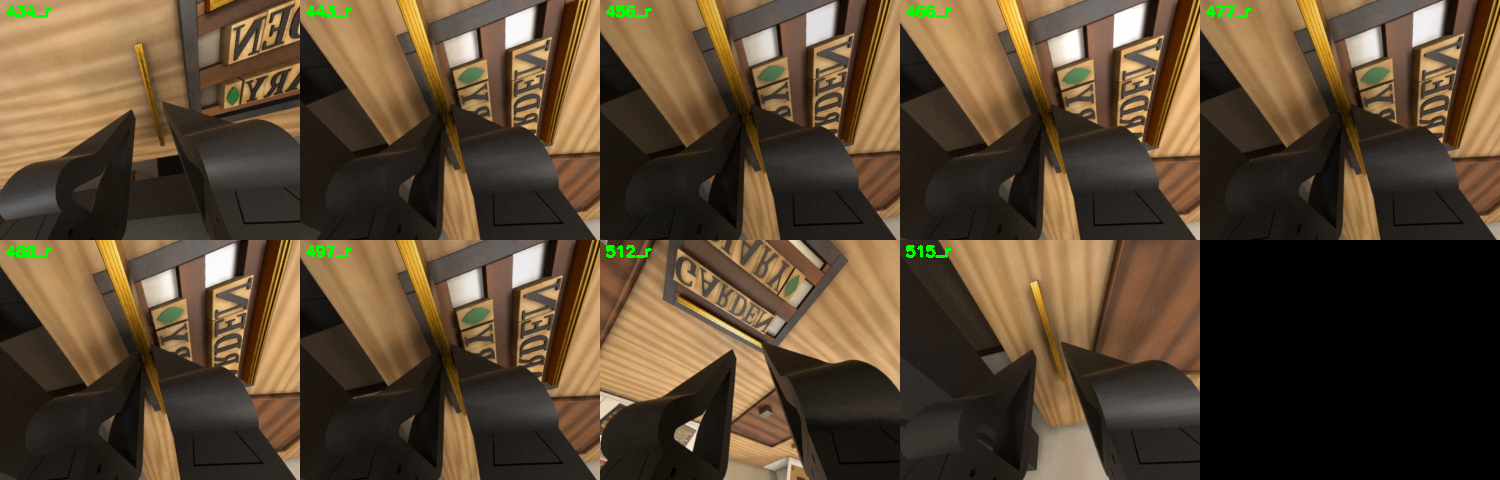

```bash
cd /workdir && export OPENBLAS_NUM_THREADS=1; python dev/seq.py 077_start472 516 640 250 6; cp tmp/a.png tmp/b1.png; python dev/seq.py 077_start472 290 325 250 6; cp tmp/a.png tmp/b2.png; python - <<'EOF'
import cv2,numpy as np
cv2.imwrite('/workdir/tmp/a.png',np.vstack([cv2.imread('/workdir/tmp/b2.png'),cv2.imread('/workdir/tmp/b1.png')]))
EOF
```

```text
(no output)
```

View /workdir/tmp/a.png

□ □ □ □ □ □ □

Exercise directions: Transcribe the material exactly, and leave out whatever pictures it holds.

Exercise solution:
```bash
cd /workdir && export OPENBLAS_NUM_THREADS=1; python dev/seq.py 077_start472 516 640 250 6; cp tmp/a.png tmp/b1.png; python dev/seq.py 077_start472 290 325 250 6; cp tmp/a.png tmp/b2.png; python - <<'EOF'
import cv2,numpy as np
cv2.imwrite('/workdir/tmp/a.png',np.vstack([cv2.imread('/workdir/tmp/b2.png'),cv2.imread('/workdir/tmp/b1.png')]))
EOF
```

```text
(no output)
```

View /workdir/tmp/a.png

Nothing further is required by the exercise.